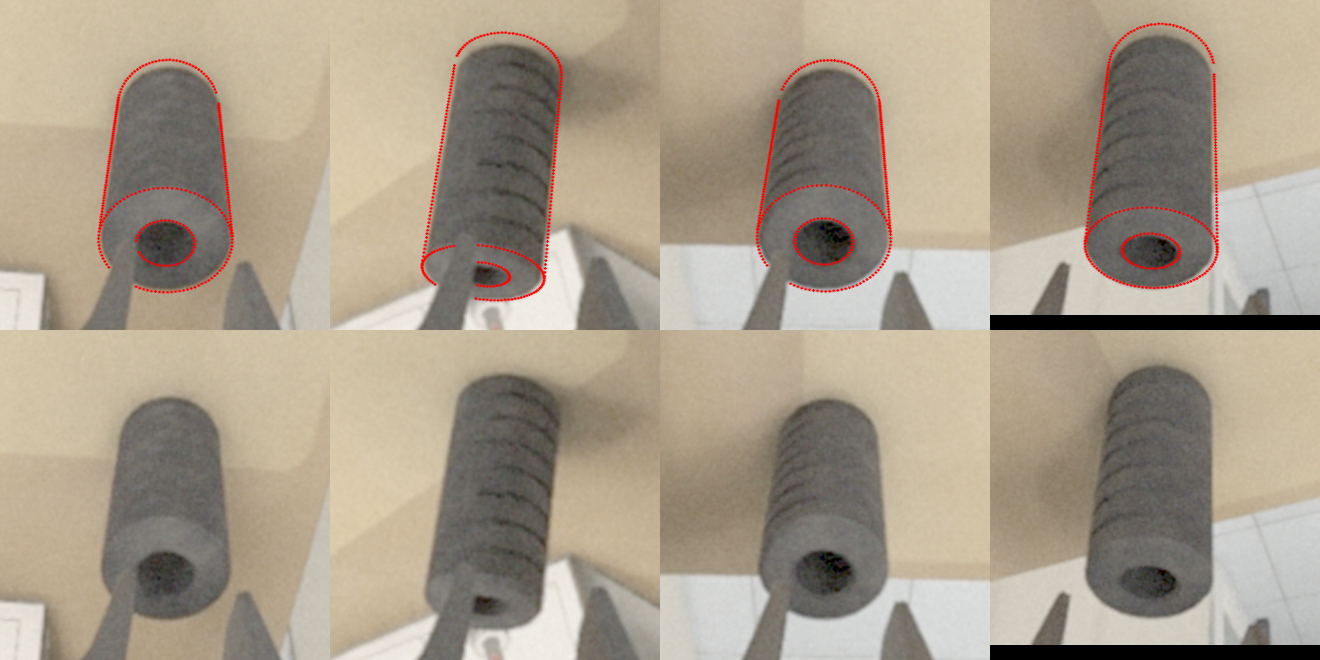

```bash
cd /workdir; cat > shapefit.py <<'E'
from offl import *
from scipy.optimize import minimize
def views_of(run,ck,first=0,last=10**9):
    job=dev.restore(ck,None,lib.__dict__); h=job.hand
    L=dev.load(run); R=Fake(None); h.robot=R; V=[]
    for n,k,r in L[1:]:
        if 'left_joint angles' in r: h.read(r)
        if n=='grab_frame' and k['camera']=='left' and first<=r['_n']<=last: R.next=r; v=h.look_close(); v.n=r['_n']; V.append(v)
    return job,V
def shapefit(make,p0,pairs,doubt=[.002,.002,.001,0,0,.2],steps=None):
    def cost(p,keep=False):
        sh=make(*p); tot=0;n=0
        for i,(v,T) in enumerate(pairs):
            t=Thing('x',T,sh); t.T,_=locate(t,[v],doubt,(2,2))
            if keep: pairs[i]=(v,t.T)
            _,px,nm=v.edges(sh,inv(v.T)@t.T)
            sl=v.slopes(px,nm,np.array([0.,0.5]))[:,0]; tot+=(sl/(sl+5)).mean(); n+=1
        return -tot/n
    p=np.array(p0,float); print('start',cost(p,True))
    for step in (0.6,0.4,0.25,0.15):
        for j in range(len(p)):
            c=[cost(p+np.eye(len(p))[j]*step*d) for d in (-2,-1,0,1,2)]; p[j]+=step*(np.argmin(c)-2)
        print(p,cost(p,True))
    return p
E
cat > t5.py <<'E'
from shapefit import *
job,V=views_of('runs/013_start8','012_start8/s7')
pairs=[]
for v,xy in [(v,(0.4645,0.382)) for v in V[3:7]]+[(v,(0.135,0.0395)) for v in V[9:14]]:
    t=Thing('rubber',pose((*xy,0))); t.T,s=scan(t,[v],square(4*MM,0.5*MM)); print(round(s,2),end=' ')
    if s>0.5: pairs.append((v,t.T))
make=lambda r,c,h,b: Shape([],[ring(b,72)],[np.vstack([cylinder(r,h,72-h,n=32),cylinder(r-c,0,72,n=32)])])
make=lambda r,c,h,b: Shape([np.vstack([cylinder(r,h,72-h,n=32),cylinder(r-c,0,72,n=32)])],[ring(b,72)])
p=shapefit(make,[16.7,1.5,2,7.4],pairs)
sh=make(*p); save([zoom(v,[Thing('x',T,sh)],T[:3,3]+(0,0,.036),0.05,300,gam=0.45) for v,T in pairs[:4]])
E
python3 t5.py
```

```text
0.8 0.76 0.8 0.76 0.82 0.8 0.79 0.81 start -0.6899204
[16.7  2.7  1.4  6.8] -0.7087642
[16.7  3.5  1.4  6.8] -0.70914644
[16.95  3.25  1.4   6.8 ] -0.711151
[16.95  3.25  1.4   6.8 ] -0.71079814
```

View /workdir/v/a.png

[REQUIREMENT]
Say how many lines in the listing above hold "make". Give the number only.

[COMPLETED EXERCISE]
6